La casa señala el terreno donde piensas
La casa de Mercurio dice sobre qué gira tu cabeza cuando la dejas sola. En casa tres el material es el entorno cercano, los hermanos y el ir y venir cotidiano. En casa nueve el interés se va a lo lejano, al estudio largo o a otro idioma. En casa dos la mente calcula recursos y precios sin proponérselo. En casa siete el pensamiento se ordena hablando con otra persona. En casa doce trabaja de fondo y las respuestas llegan cuando dejas de buscarlas. En casa diez la mente se organiza alrededor del oficio y de la reputación. El terreno manda más de lo que parece.
Cuando la casa y el signo no coinciden en tono, aparece una tensión útil. Un Mercurio en Piscis dentro de la casa seis mezcla intuición y detalle diario. Esa persona suele resolver problemas técnicos por una corazonada que después justifica. La lectura floja diría que el detalle y la intuición se estorban. En la práctica se turnan. Ese cruce entre casa y signo es donde una lectura deja de sonar a horóscopo. El signo solo es un molde. La casa le pone contenido.
Como siempre, la casa exige hora de nacimiento.
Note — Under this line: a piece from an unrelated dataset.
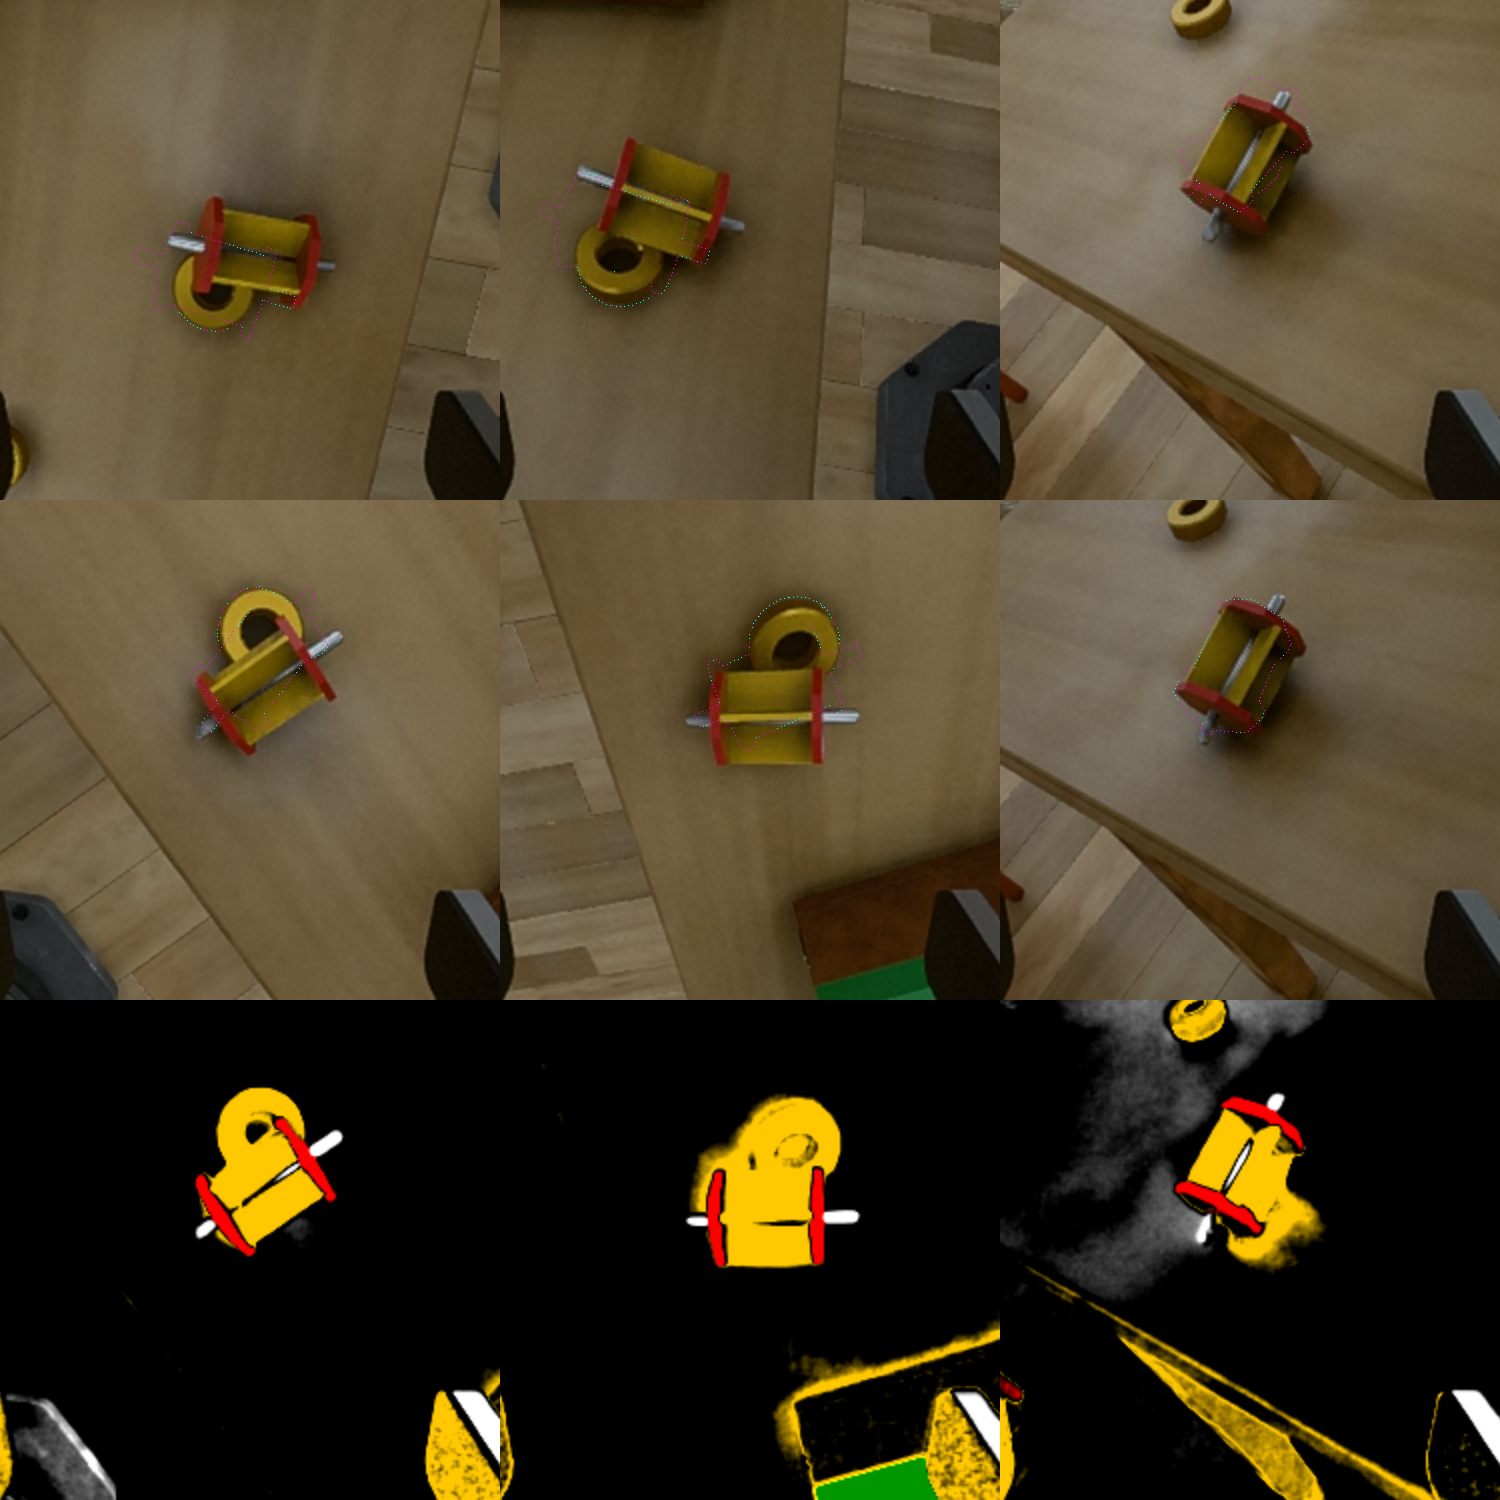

Sin hora se calcula el signo con bastante seguridad, porque Mercurio tarda dos o tres semanas en cambiarlo, salvo justo en los días de cambio. Lo que no se puede es afirmar una casa. Si la hora falta, lo correcto es decirlo y quedarse con el signo y los aspectos. Decirlo también protege al lector. Una afirmación sin base gasta la confianza rápido. Y la confianza es lo único que sostiene una lectura.
Retrogradación y cercanía al Sol
Mercurio parece retroceder unas tres veces al año durante unas tres semanas. No frena de verdad. Es un efecto de perspectiva, igual que un tren lento visto desde otro más rápido. En ese período los procesos de revisión rinden mejor que los de estreno. Revisar, corregir, retomar y cerrar pendientes funciona mejor que firmar algo nuevo sin releerlo. Los períodos sombra, antes y después del retroceso, extienden el efecto unas semanas más. No hace falta paralizar la vida. Basta con releer lo que firmas.
Si naciste con Mercurio retrógrado, la lectura cambia por completo. No es un defecto de fábrica. Suele describir a alguien que necesita procesar por dentro antes de hablar y que explica mejor por escrito que en vivo. Mucha gente con esta posición se siente lenta de joven y precisa de adulta. Alrededor de uno de cada cinco nacimientos tiene Mercurio retrógrado. La proporción es alta y por eso conviene desdramatizar el asunto. Mucha gente muy clara tiene esta posición.
La distancia al Sol también informa. Cuando Mercurio va muy pegado al Sol, la mente y la identidad se confunden y cuesta separar lo que piensas de lo que eres. Cuando está en el máximo de separación, hay más margen para observar tus propias ideas desde afuera. Este detalle es sutil y solo se ve con el cálculo exacto. Cuando Mercurio va por delante del Sol en el zodiaco, la persona suele adelantarse a la conversación. Cuando va por detrás, tiende a procesar después y a volver sobre lo dicho. Es un matiz fino y aporta bastante.
Puedes ver el signo de tu Mercurio, su casa y si estaba retrógrado el día que naciste.
¿Qué significa tener Mercurio en un signo distinto al del Sol?
Que tu forma de pensar y explicar no coincide con tu forma de querer. Es lo más habitual, porque Mercurio puede caer en tu signo solar o en uno de los dos vecinos.
¿Mercurio retrógrado afecta a todos por igual?
No. El período es el mismo para todo el mundo, pero pega distinto según la casa por la que pasa en tu carta y los puntos que toque. Para muchas personas se nota poco.
¿Nacer con Mercurio retrógrado es malo?
No lo es. Suele indicar que piensas hacia adentro antes de hablar y que rindes mejor cuando puedes revisar el material antes de entregarlo.